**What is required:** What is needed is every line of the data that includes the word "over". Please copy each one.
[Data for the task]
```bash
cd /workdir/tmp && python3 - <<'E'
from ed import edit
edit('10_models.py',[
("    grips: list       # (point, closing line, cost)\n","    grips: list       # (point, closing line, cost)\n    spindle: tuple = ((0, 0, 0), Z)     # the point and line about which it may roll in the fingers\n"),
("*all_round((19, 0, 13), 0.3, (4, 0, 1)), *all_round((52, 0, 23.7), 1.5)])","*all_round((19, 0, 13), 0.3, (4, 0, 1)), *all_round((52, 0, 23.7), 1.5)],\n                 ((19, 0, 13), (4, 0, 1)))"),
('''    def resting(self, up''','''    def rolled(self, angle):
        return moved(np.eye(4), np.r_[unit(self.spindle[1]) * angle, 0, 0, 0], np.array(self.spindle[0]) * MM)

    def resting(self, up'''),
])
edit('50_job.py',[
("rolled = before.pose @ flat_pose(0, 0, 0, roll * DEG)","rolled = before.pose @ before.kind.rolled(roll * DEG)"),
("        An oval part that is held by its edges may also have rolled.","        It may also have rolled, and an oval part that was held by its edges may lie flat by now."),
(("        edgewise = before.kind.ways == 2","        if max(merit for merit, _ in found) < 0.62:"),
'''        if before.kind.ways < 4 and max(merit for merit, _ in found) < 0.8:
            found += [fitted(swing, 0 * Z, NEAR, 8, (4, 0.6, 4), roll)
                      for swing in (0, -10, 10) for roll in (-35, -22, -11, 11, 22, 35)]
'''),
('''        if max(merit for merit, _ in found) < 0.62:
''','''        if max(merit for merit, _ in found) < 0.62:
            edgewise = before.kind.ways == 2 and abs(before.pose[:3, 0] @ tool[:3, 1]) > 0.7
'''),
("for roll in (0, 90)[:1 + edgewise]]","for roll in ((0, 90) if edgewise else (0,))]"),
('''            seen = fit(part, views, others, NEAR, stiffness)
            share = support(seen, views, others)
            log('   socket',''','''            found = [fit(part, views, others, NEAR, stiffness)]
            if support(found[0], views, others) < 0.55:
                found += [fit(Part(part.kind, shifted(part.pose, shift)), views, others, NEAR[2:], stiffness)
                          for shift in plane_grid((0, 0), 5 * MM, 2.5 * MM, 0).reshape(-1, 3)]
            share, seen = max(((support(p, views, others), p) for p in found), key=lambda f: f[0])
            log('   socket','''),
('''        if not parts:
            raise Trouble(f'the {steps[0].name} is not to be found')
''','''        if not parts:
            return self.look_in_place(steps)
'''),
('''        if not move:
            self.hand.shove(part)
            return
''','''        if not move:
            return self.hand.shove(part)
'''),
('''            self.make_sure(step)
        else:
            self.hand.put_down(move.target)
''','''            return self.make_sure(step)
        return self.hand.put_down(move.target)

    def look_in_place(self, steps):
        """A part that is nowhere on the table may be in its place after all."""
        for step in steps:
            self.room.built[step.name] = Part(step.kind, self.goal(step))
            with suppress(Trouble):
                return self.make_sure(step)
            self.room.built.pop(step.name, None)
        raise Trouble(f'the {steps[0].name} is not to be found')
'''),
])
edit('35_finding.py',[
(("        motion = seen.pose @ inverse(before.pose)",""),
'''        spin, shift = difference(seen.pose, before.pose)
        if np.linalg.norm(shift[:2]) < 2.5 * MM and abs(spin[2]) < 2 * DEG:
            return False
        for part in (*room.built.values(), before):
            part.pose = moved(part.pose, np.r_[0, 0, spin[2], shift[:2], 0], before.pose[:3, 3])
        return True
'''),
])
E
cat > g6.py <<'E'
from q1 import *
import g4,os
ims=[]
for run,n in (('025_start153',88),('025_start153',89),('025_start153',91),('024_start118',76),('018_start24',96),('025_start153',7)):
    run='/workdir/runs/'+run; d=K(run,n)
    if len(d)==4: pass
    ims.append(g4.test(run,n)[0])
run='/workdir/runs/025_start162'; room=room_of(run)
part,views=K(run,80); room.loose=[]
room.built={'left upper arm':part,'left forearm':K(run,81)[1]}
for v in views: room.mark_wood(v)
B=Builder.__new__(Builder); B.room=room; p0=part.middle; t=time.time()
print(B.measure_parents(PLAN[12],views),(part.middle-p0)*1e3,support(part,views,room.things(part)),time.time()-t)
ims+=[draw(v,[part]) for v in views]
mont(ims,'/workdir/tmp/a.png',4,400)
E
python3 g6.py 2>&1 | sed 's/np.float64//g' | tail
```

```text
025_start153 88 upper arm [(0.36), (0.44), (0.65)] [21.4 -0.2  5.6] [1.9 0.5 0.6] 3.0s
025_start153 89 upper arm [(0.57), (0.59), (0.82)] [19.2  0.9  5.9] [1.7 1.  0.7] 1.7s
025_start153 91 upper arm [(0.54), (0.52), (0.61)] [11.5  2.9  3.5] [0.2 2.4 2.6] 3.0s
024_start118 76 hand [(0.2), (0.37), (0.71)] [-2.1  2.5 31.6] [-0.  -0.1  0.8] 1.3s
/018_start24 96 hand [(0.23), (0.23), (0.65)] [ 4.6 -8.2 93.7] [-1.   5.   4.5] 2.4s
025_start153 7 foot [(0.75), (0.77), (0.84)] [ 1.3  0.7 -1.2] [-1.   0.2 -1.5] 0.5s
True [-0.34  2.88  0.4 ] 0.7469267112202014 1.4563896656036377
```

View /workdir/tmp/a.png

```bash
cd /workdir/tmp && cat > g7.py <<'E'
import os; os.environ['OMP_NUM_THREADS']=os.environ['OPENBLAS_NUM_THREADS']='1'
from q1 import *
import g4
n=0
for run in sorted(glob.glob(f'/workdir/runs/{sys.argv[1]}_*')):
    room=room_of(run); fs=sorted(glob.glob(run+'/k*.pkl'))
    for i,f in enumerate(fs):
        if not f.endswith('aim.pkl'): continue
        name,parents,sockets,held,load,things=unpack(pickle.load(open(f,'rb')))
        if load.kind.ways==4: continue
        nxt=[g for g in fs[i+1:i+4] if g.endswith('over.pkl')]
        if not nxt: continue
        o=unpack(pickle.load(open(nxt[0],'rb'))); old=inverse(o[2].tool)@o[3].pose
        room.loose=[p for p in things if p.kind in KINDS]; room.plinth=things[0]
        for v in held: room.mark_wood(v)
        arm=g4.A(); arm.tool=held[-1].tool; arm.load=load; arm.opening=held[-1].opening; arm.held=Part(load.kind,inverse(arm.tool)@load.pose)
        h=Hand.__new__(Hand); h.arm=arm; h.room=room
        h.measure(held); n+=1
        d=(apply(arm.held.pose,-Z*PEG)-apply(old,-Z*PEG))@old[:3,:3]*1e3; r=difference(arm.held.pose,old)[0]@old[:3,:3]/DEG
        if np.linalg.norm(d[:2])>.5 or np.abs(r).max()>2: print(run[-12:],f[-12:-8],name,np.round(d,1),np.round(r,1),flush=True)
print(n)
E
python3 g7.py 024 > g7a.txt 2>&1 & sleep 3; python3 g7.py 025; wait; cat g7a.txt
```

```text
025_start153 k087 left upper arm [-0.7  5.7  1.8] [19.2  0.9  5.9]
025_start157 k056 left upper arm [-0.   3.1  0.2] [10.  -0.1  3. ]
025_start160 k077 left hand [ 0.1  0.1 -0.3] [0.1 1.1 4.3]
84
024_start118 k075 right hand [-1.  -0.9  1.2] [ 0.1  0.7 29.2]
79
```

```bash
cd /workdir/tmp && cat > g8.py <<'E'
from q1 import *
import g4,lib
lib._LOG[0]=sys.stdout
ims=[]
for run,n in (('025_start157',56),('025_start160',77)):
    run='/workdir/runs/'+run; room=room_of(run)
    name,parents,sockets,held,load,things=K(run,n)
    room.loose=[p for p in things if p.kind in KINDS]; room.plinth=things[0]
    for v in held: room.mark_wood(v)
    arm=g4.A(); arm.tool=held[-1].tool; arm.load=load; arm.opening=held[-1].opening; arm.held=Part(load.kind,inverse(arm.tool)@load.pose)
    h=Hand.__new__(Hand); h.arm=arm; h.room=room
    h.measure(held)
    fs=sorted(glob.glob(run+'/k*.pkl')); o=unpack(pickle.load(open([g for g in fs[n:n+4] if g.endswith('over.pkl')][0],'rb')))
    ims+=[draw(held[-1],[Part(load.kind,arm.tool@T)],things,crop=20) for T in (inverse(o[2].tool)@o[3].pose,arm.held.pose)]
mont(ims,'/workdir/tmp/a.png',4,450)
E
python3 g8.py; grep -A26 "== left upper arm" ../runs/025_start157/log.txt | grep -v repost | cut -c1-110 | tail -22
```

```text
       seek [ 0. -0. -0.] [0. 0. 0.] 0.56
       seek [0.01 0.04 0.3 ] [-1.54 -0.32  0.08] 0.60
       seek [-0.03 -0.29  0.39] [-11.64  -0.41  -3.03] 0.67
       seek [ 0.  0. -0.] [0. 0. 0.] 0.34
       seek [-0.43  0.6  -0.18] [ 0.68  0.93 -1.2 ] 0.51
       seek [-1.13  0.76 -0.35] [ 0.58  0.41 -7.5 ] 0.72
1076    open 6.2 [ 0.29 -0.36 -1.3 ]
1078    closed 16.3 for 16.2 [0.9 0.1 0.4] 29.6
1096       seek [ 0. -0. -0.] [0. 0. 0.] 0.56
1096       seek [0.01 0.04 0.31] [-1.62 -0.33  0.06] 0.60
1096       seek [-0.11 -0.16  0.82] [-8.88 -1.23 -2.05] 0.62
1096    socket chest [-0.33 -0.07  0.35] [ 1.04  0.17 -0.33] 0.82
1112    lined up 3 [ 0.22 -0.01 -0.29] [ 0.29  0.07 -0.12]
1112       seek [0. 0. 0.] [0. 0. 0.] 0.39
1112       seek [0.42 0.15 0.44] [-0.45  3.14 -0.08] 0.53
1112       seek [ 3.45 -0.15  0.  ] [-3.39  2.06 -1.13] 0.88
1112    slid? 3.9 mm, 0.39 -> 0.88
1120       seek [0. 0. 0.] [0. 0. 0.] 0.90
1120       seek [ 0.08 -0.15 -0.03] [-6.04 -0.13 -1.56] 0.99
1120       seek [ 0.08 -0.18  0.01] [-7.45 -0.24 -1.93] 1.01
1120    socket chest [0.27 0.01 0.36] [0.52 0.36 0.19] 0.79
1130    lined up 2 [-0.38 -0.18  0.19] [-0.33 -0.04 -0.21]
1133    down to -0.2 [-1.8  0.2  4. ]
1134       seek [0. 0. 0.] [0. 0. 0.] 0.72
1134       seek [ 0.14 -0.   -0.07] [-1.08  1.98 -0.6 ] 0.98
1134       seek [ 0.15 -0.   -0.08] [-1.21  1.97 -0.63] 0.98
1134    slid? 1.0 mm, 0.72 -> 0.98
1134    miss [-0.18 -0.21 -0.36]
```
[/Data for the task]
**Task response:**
        nxt=[g for g in fs[i+1:i+4] if g.endswith('over.pkl')]
    fs=sorted(glob.glob(run+'/k*.pkl')); o=unpack(pickle.load(open([g for g in fs[n:n+4] if g.endswith('over.pkl')][0],'rb')))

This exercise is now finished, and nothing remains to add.